Outre la médecine familiale, sept autres spécialités ont fait le même exercice de rationalisation. L’Association canadienne des radiologistes, par exemple, recommande d’éviter l’imagerie pour un mal de tête sans complication s’il n’y a pas de signaux d’alarme. La Société canadienne de rhumatologie, elle, déconseille les examens d’ostéodensitométrie à un intervalle de moins de deux ans. Il y a ainsi des recommandations en cardiologie, en gériatrie, en médecine interne, en chirurgie et en orthopédie. Seize autres spécialités devraient aussi emboîter le pas.
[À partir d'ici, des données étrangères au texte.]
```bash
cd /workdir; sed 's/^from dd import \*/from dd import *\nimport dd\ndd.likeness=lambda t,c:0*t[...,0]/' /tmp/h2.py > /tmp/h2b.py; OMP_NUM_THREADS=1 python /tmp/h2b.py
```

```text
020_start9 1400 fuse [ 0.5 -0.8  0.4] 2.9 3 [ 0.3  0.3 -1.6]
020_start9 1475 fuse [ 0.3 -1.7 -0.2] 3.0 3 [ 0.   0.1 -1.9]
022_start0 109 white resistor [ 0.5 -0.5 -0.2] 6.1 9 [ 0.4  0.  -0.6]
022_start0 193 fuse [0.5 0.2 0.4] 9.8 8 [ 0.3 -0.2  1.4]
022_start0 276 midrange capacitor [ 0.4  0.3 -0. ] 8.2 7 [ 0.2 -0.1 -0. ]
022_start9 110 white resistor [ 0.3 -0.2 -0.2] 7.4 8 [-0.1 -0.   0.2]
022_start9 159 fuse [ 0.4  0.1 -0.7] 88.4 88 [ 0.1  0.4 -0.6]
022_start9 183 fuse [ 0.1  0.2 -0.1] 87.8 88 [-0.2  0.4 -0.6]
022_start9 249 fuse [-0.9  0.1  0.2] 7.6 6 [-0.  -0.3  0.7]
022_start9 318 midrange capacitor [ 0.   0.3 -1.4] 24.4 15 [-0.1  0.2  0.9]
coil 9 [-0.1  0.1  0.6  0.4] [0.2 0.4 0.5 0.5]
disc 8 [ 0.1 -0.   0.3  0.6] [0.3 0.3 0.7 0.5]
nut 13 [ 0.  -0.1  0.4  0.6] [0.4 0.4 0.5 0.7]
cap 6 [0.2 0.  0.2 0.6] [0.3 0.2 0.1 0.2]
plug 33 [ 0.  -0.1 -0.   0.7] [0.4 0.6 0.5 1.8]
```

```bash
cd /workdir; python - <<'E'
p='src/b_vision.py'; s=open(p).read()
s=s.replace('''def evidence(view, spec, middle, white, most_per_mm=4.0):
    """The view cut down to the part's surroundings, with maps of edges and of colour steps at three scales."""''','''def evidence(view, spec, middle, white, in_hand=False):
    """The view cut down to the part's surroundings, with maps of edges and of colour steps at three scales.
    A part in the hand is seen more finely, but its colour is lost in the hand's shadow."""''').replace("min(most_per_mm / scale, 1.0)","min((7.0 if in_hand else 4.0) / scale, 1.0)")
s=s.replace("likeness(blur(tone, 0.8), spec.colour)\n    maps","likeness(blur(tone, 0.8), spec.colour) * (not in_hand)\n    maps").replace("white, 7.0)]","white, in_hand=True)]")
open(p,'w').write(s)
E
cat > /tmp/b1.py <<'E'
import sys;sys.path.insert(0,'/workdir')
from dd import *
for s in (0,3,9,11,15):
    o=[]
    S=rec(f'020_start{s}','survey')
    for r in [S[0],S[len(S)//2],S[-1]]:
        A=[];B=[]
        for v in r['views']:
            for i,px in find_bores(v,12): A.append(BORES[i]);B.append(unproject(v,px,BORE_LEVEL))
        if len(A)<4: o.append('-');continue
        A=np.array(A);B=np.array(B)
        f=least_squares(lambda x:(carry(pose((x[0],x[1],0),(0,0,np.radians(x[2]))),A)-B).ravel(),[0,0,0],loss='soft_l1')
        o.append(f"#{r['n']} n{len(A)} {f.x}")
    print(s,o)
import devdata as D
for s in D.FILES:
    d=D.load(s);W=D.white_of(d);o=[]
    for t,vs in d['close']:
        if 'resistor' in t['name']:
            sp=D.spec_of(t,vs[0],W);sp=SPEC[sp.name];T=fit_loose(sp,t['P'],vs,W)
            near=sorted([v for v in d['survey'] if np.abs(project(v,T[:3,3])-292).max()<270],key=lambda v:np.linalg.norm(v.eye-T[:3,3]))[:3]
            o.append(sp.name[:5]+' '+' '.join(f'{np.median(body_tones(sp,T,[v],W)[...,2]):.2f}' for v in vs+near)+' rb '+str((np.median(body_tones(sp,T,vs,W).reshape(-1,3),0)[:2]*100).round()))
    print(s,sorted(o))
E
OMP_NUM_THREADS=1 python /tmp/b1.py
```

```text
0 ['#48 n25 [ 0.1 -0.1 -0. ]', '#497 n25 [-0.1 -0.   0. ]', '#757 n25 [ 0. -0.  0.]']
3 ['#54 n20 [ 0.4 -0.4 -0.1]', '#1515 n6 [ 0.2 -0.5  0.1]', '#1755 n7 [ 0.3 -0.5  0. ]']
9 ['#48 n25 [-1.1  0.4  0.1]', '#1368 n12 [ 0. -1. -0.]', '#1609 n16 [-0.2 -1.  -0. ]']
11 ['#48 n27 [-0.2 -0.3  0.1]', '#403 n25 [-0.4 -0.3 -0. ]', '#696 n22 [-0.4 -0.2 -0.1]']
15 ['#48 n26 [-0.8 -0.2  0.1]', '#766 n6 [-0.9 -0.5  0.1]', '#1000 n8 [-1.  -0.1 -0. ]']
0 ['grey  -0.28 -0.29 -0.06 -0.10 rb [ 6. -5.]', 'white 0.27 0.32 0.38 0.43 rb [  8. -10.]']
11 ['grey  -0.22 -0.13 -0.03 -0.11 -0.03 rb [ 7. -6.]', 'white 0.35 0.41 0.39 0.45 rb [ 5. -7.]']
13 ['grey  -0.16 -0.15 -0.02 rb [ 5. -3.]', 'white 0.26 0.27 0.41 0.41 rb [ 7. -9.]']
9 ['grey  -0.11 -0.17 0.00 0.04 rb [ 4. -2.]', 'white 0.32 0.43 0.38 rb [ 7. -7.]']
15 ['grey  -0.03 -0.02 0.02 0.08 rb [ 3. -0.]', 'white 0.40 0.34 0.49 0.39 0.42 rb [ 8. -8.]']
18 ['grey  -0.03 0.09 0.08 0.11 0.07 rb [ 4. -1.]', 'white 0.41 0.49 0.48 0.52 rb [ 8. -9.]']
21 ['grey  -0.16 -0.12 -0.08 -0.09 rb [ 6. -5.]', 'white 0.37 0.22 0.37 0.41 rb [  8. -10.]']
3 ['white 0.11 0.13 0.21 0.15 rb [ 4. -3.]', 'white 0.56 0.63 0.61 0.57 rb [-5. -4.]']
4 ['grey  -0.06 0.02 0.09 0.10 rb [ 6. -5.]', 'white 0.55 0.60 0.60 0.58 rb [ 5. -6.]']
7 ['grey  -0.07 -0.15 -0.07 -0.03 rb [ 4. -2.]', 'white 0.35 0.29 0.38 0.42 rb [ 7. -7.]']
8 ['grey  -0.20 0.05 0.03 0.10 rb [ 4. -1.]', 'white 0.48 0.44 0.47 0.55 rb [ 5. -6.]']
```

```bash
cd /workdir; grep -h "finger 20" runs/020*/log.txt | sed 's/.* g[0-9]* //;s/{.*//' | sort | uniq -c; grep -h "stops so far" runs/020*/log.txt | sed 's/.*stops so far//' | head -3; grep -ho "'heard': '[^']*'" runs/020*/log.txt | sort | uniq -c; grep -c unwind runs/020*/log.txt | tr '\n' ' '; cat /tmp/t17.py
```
Cette campagne est organisée par plusieurs par­te­naires, dont l’AMC, l’Université de Toronto, le gou­ver­nement de l’Ontario ainsi que diverses asso­cia­tions médicales.

Choosing Wisely est né aux États-Unis en 2012. Au­jour­d’hui, soixante regroupements américains de spécialistes participent au mouvement. Il n’existe cependant pas encore de données sur les effets de cette campagne. Au Canada, les responsables du programme comptent évaluer les répercussions de leur initiative sur la pratique clinique en commençant par l’Ontario. //

1. Levinson W, Huynh T. Engaging physicians and patients in conversations about unnecessary tests and procedures: Choosing Wisely Canada. CMAJ 2014 ; 186 (5) : 325-6.